Birthday Musings

Apr 01, 2010 19:03


Today I turned the Big 5-0.  I have no problems telling my age. I'm happy I made it is this far.  ElsaF flew in to help me celebrate.  We just got back from seeing How to Train Your Dragon (thumbs up).  Now she's in the kitchen starting the celebratory feast: roast lamb, asparagus soup, carrots, salad, and for dessert, fruit compote with rice dream ice cream.  I shall sip Riesling.  So this gives me time to seriously blog and reflect.

Looking back, I've realized my outlook is much different from when I turned 40.  Then I was still gripped in the throes of expectations I had for myself.  I recall my 30's as The Therapy Years.  Lots and lots of therapy in which I learned to stop blaming my dysfunctional childhood and take responsibilty for my own choices or non-choices, as the case may be.  I'd let go a multitude of expectations of the way my life should progress on a daily basis but still clung to what I considered the big picture: I should be married, have children, working a high prestige job raking in the big money.  I was supposed to have oodles of friends and living large.  I didn't have a sense of who I was and used other people as benchmarks for whatever milestones I imagined I should have surpassed.  I hated looking in the alumni magazine and reading that my classmates made partner at some big firm; were married and had two kids, a house and a dog; and ran a non-for-profit agency on the side.  I hated my job and disliked most of my coworkers. I couldn't find a church and wondered why I couldn't be spiritually happy like my born-again cousin.  I was convinced I didn't have alot of friends because there was something wrong with me.    I recall my only big goal at the time: if I was married by the time I was 40, I would adopt.  Truth be told, that was not because I was answering some biological/emotional imperative, but so that I might have somebody to care for me in old age.

No, my head wasn't in a good place.

Thankfully I had enough sense to realize I had no business foisting my issues on an innocent child and that I hardly had enough patience caring for a dog much less raising a reasonably sane functional human being.  I also knew any relationship would be unhealthy as long as I made him responsible for my happiness.  So I spent my 40's trying to show myself that I could what I thought I wanted with just a little more mettle.  I started a bankruptcy practice on the side with a colleague with whom I never should have partnered.  I took a temporary promotion to a managerial position where I liked the challenge but disliked how I was ordered to treat the rank and file, before I was done out of the job by internal politics.  I moved to a new place but in the most non-proactive and stupid way possible.  So after these "disasters" I emotionally bottomed out and spent over five years feeling angry, depressed and sorry for myself.   I felt a failure because I hadn't met all the lofty expectations I'd set up.

Of course, the mental image wasn't true.  Eventually, the march of time caught up to my skewed sense of reality.  Those other people I used as benchmarks?  A lot of them are divorced, their half grown kids are horror stories, they want out of their pressure cooker 60+ hour a week jobs (or lost them), and they are about to default on the mortgages for their suburban McMansions. They complained their friends were in the same boat.  The people I envisioned as being so happy really were not.

What happened with me?

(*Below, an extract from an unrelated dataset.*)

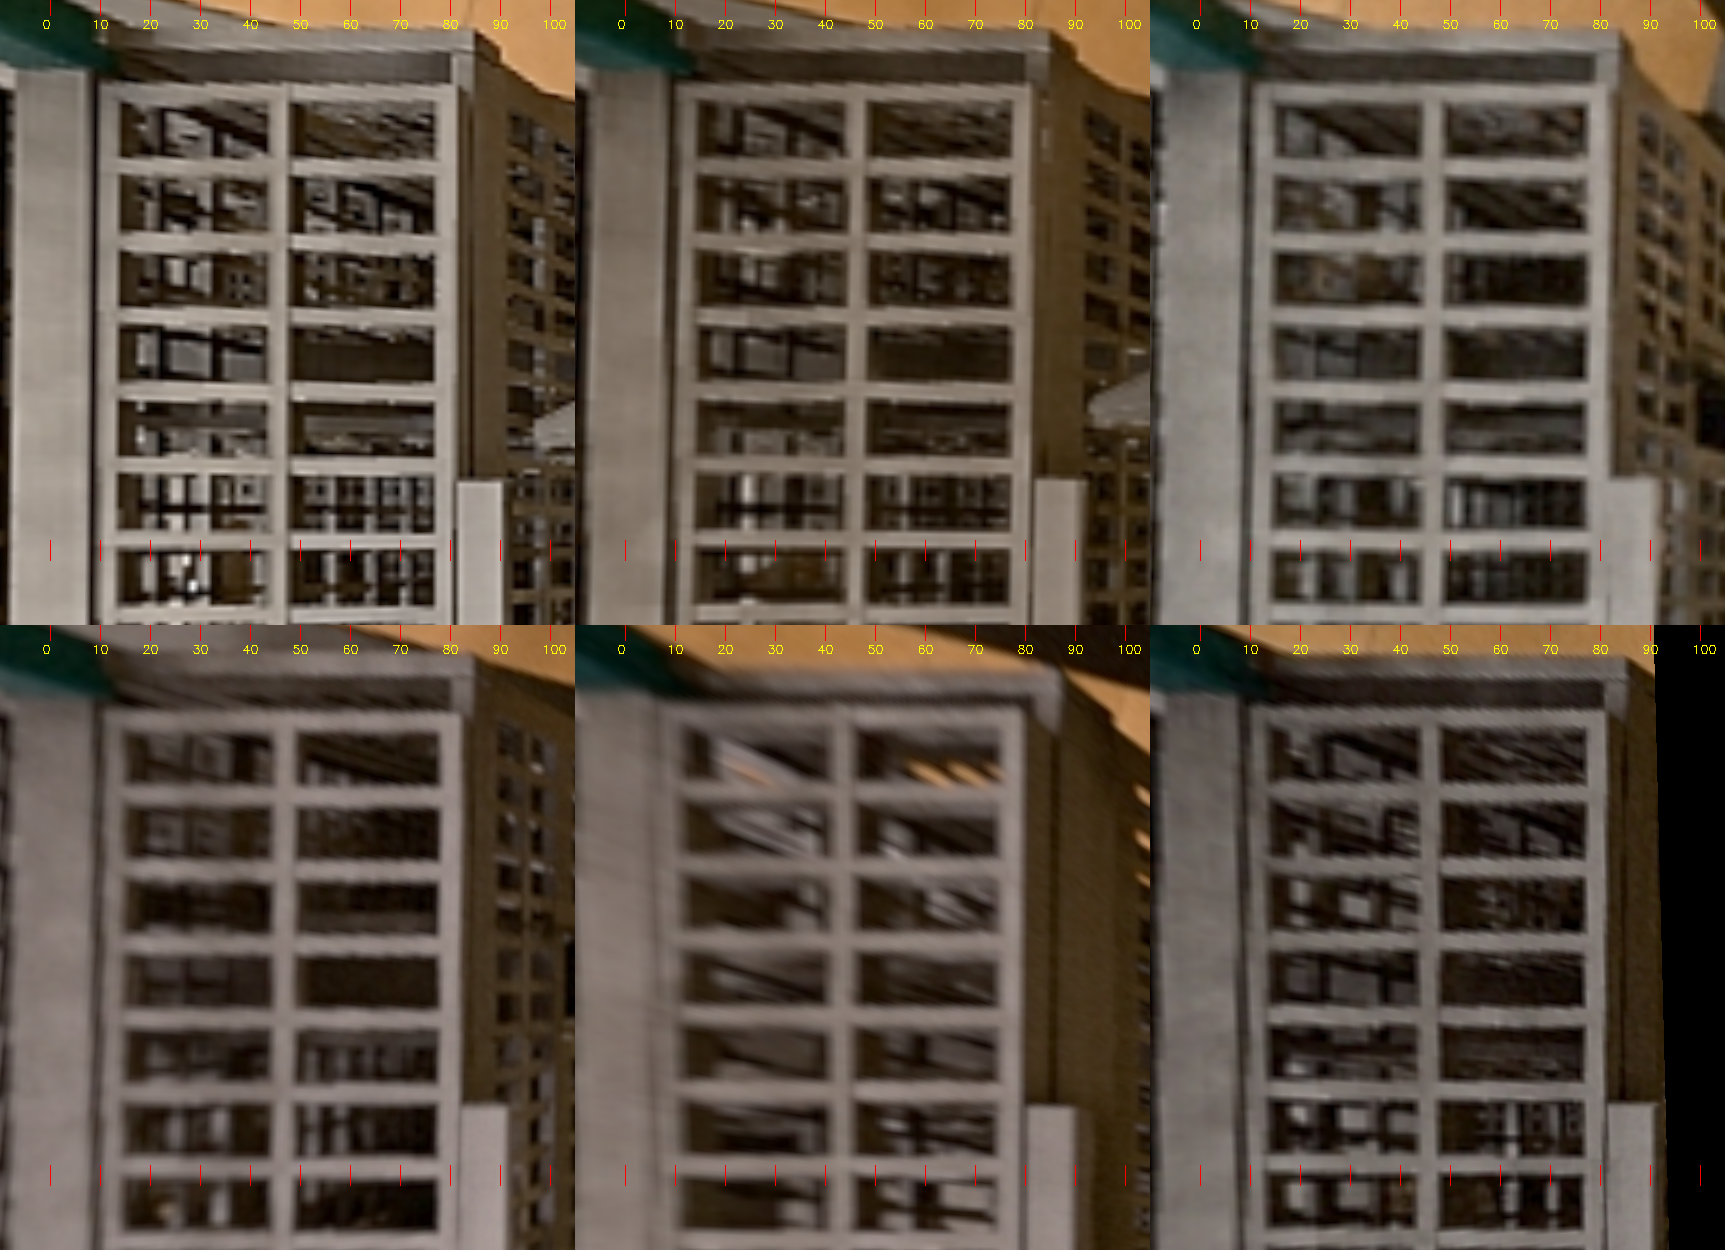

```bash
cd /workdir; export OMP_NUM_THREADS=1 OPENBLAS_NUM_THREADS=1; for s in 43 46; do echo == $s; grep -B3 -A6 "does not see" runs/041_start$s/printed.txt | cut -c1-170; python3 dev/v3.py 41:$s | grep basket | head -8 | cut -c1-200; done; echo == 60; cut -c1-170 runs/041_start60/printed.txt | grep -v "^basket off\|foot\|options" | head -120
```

Perseverence won out and I finally got a permanent promotion do an earlier position that didn't involve screwing other people.  After swallowing my pride, I realized I actually don't like private practice. I'm well paid, work 40 hours, and can vacation whenever I want.  I have two dogs and that's perfectly fine.  I never really "wanted" children; it was all about societal pressure and a certain selfishness.  I veer between being an atheist and a secular humanist and the world didn't end on this revelation.  I have no more friends than before but they are all true, good ones with not a toxic one in the bunch.  I actually function better with a few good friends than with a bunch of people because frankly being around too many people for too long is mentally exhausting.  I fully understand everything I do or not do is my choice and nobody else's.  I could start dating again if I chose, but I'd be perfectly fine living alone. He will have to be special for me to give up my independence.  Aside from the usual human failings, there is really nothing seriously wrong me.  Even my depression doesn't feel like the enemy any more.  I'm healthy, trimming down and getting fit.

So funnily enough, all those expectations I put on myself really didn't reflect my true nature.  As I sit here typing at age 50, I muse that I spent my 30's fixating on how bad things used to be and my 40's fixating on how good things still weren't.  Hopefully I can concentrate on how things are, here and now, which is pretty damn good.  I "am" living large, just not according to that damn script in my head.  I'm impressed anew by my therapist's words: everything I do or don't, is a choice.  So I choose not to dwell on all the things I did or didn't do fixating on what wasn't even true for me.  If I hadn't gone through all that, I wouldn't understand myself better now.  Not perfectly, but better.

They say life begins at 50.  So that's what they meant.